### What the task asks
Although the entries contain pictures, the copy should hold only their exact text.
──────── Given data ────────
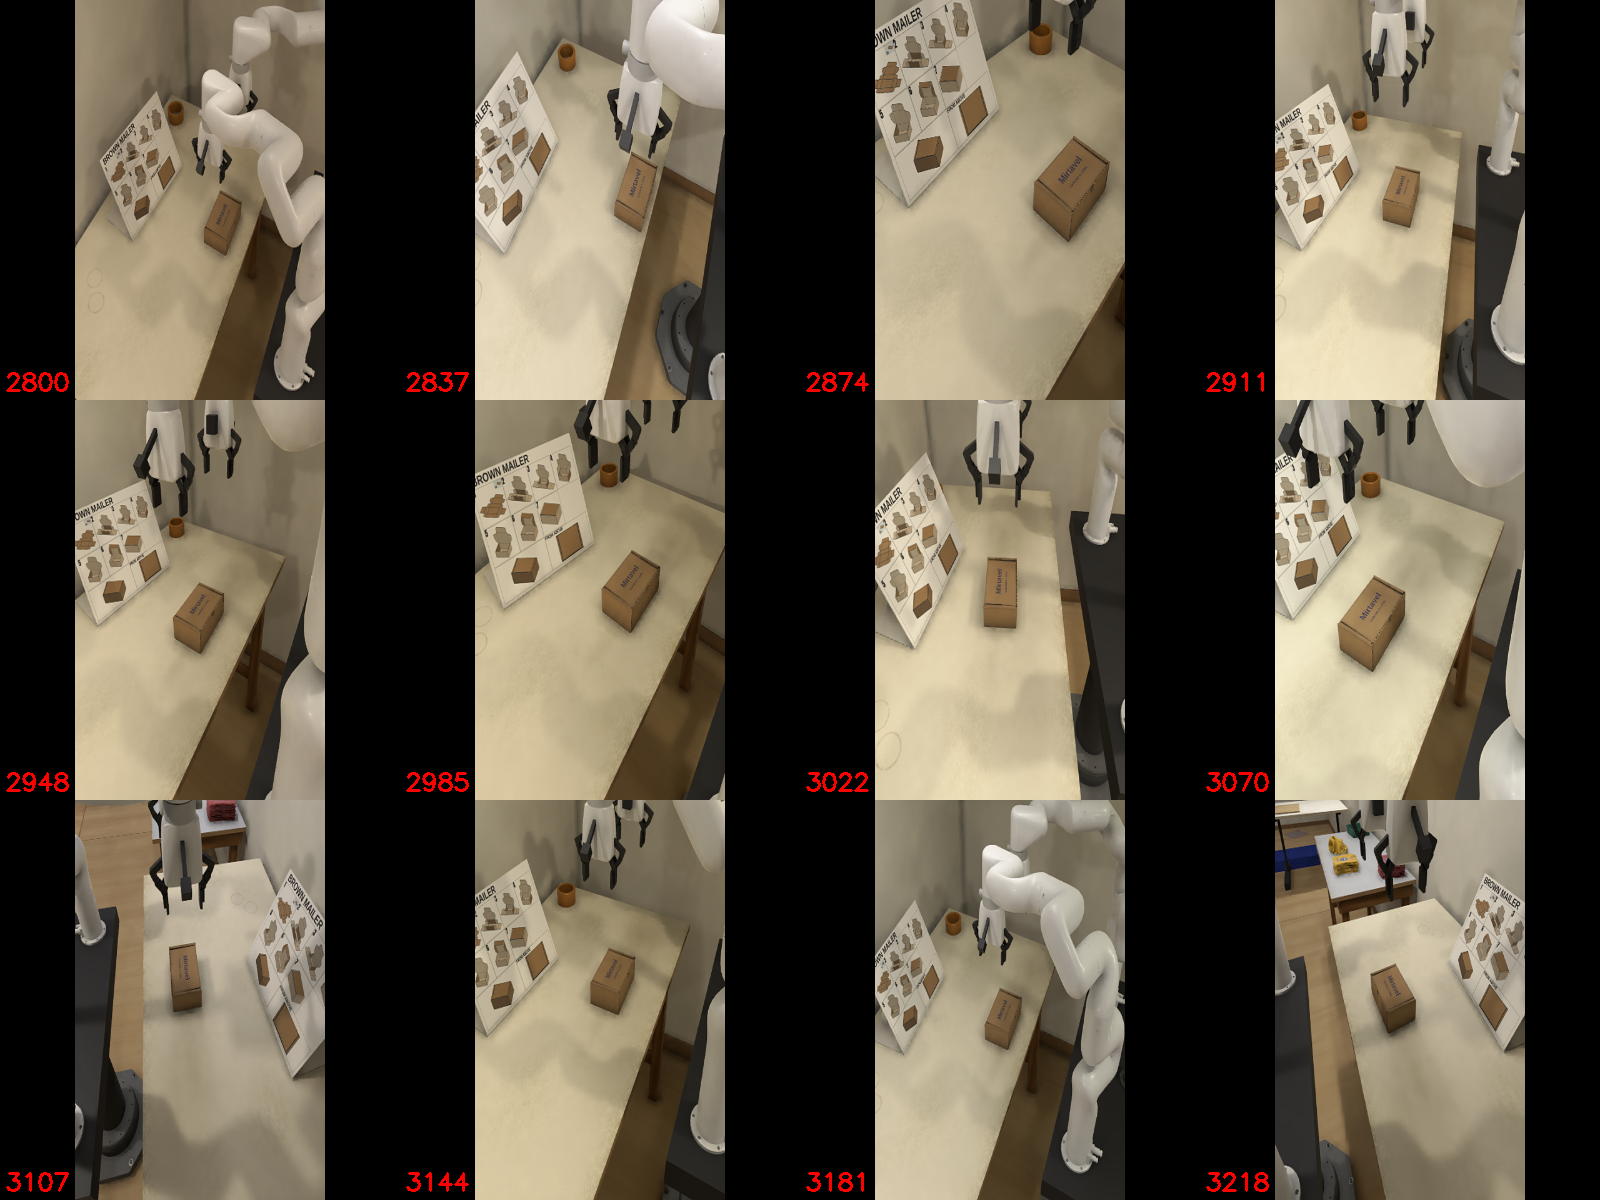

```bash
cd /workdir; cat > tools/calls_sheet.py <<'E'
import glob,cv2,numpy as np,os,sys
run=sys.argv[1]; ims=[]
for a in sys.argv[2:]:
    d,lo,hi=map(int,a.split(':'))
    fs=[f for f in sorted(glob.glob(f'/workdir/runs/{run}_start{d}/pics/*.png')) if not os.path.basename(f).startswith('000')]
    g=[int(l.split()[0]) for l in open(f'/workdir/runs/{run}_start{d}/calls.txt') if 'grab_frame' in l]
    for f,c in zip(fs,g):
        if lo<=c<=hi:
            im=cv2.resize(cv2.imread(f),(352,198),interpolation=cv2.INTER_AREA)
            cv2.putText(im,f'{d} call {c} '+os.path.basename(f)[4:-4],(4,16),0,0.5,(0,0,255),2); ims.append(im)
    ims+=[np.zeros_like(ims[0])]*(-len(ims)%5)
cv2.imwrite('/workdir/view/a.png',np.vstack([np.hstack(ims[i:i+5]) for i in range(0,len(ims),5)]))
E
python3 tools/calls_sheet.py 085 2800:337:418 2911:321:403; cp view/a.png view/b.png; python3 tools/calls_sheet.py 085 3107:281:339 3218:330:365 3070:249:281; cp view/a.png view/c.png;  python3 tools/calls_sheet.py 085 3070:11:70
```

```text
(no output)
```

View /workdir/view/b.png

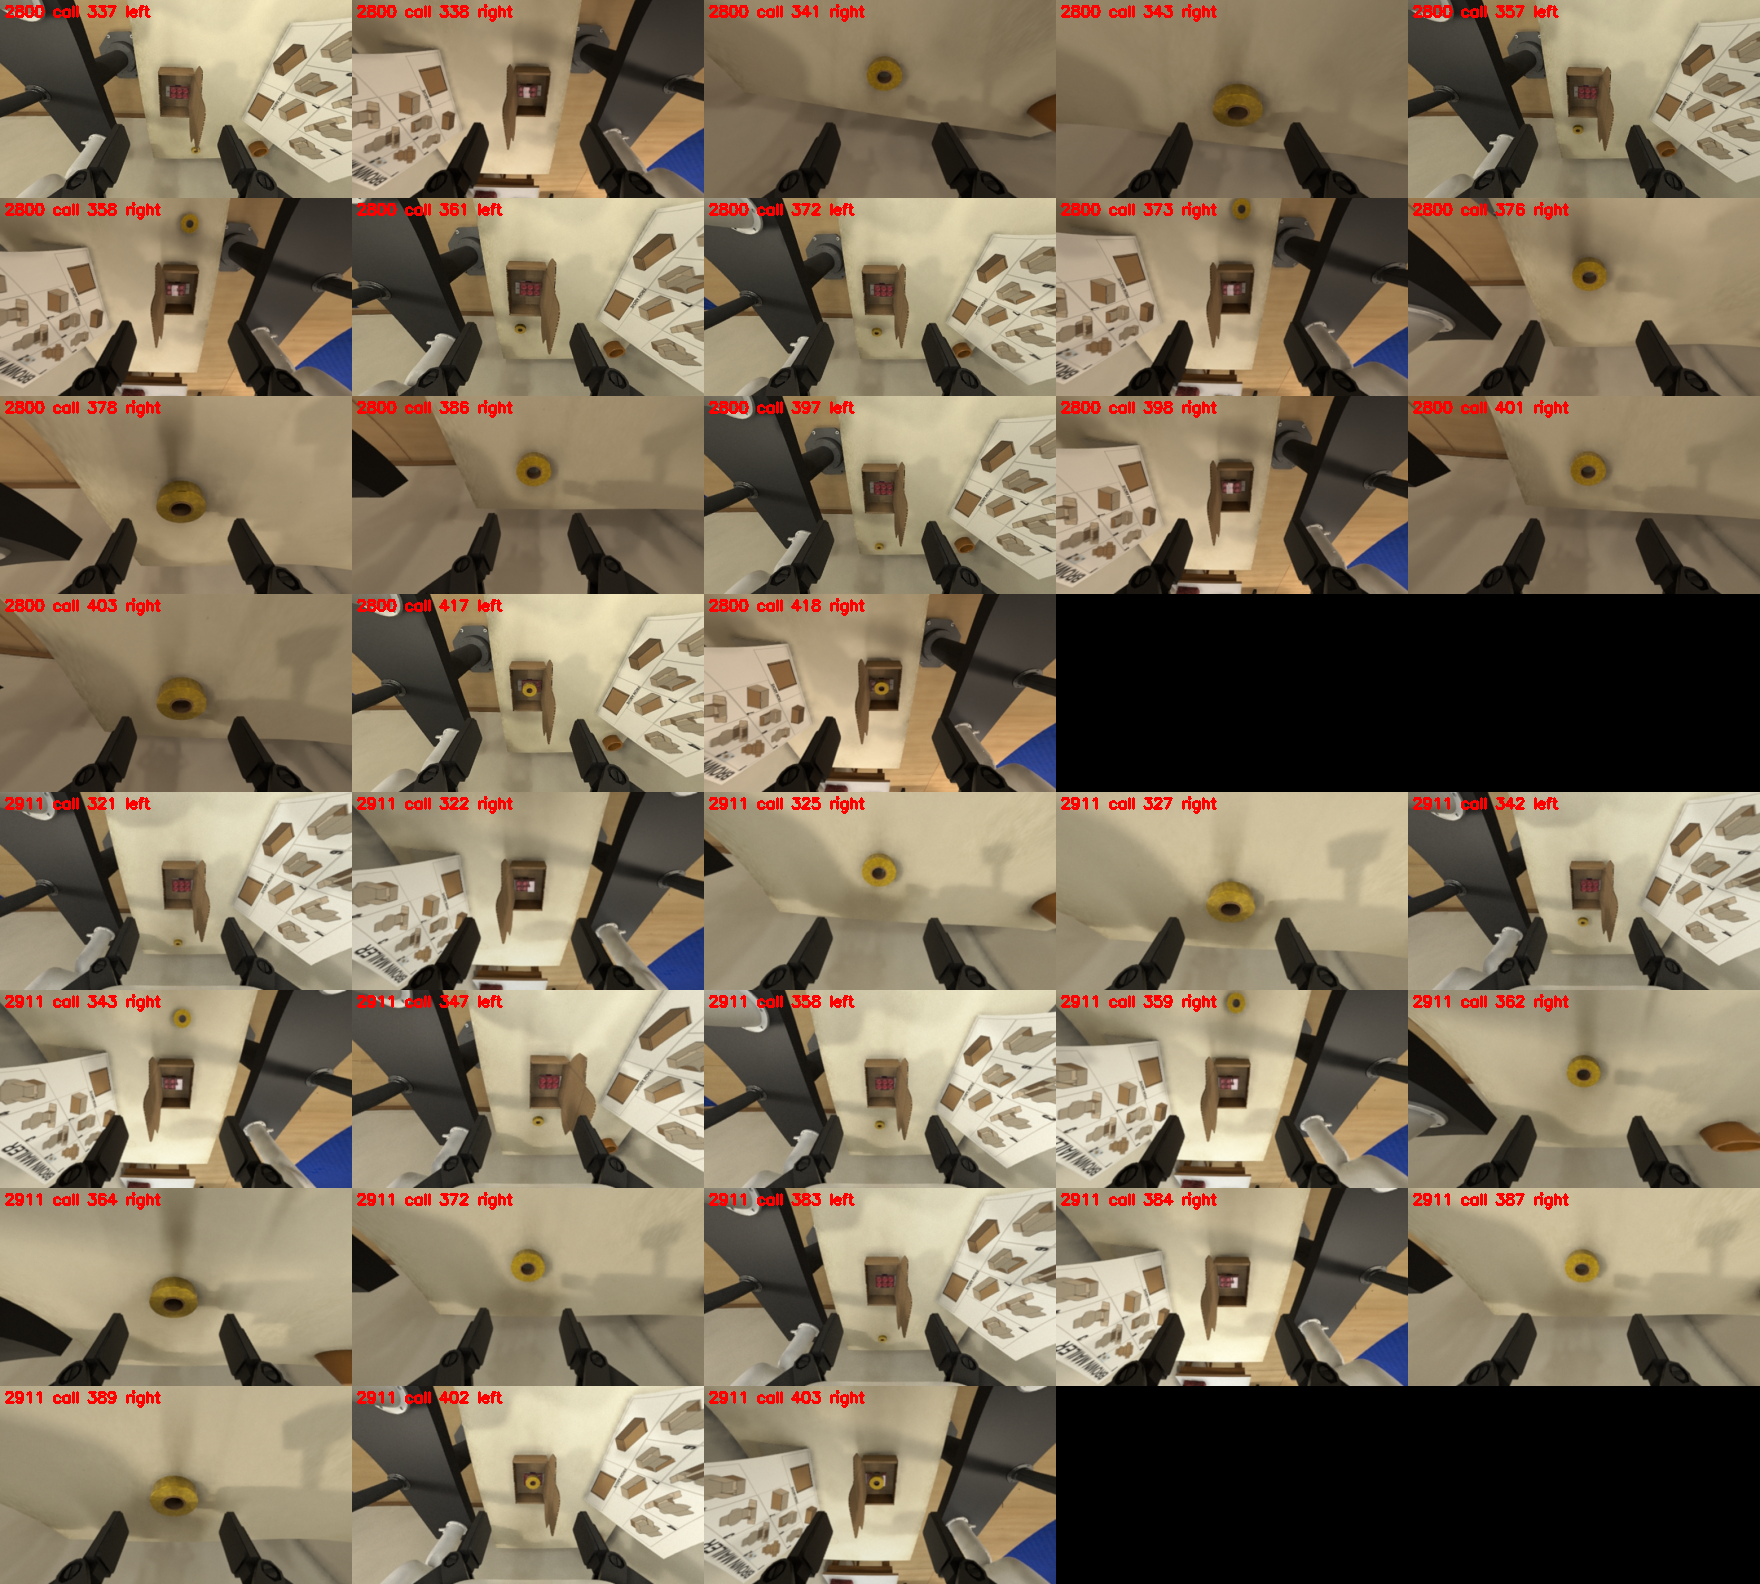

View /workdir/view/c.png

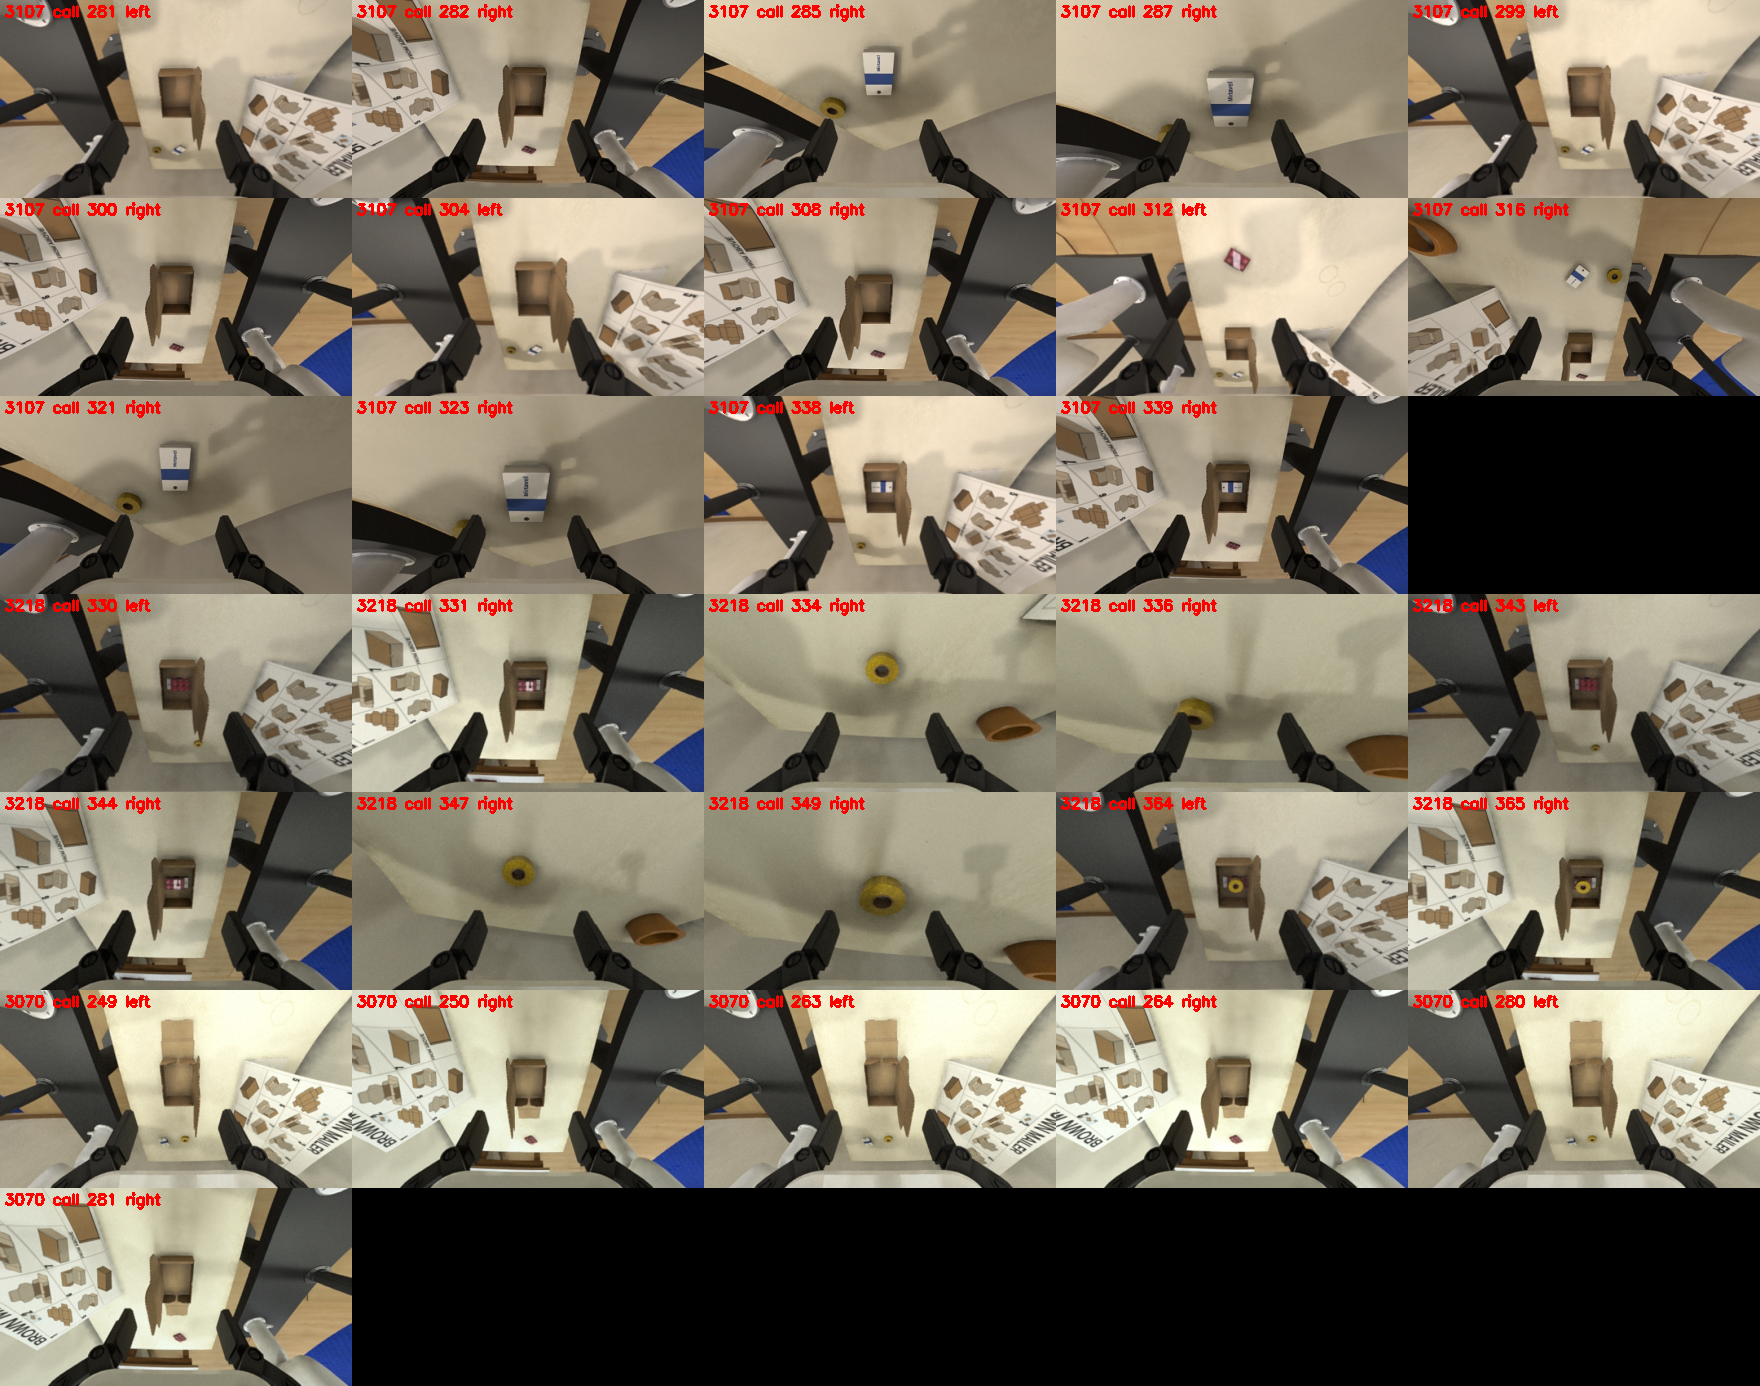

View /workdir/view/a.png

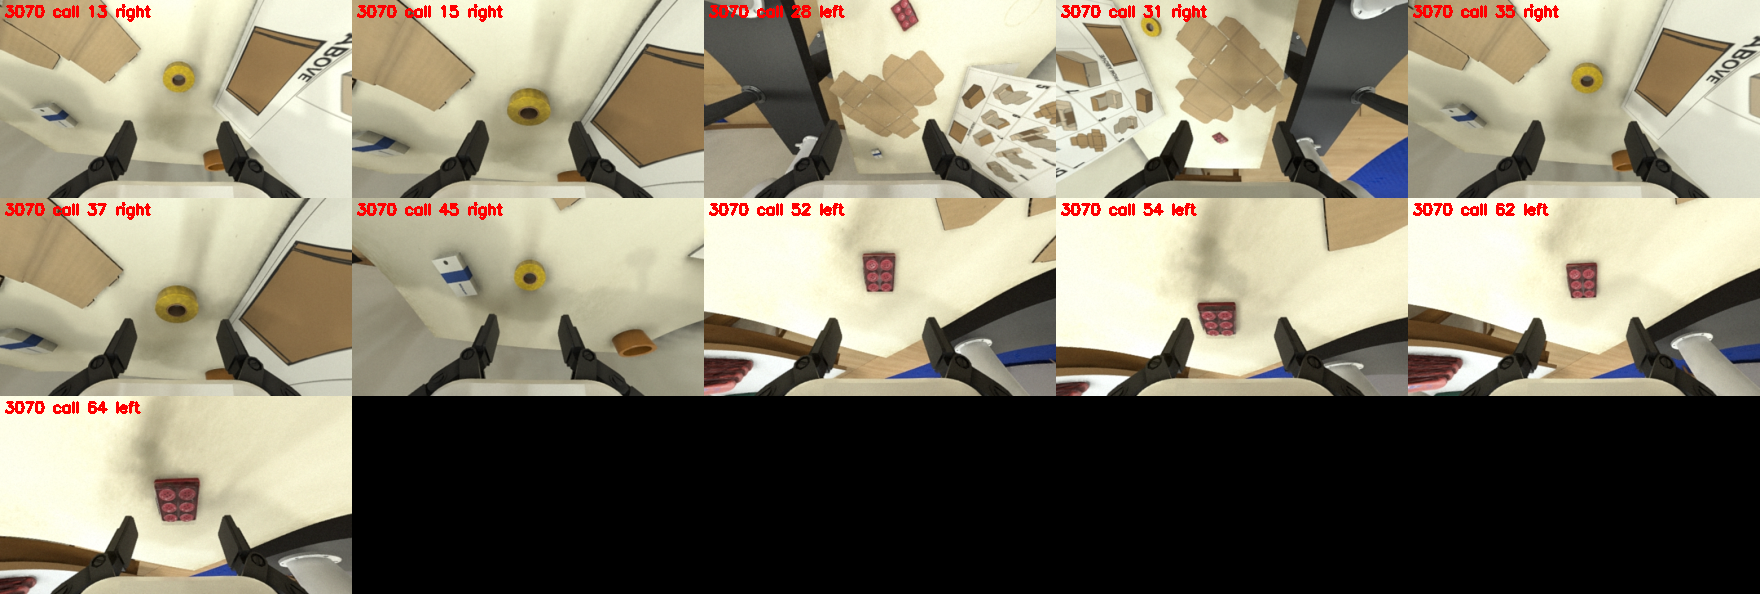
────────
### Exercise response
```bash
cd /workdir; cat > tools/calls_sheet.py <<'E'
import glob,cv2,numpy as np,os,sys
run=sys.argv[1]; ims=[]
for a in sys.argv[2:]:
    d,lo,hi=map(int,a.split(':'))
    fs=[f for f in sorted(glob.glob(f'/workdir/runs/{run}_start{d}/pics/*.png')) if not os.path.basename(f).startswith('000')]
    g=[int(l.split()[0]) for l in open(f'/workdir/runs/{run}_start{d}/calls.txt') if 'grab_frame' in l]
    for f,c in zip(fs,g):
        if lo<=c<=hi:
            im=cv2.resize(cv2.imread(f),(352,198),interpolation=cv2.INTER_AREA)
            cv2.putText(im,f'{d} call {c} '+os.path.basename(f)[4:-4],(4,16),0,0.5,(0,0,255),2); ims.append(im)
    ims+=[np.zeros_like(ims[0])]*(-len(ims)%5)
cv2.imwrite('/workdir/view/a.png',np.vstack([np.hstack(ims[i:i+5]) for i in range(0,len(ims),5)]))
E
python3 tools/calls_sheet.py 085 2800:337:418 2911:321:403; cp view/a.png view/b.png; python3 tools/calls_sheet.py 085 3107:281:339 3218:330:365 3070:249:281; cp view/a.png view/c.png;  python3 tools/calls_sheet.py 085 3070:11:70
```

```text
(no output)
```

View /workdir/view/b.png


View /workdir/view/c.png


View /workdir/view/a.png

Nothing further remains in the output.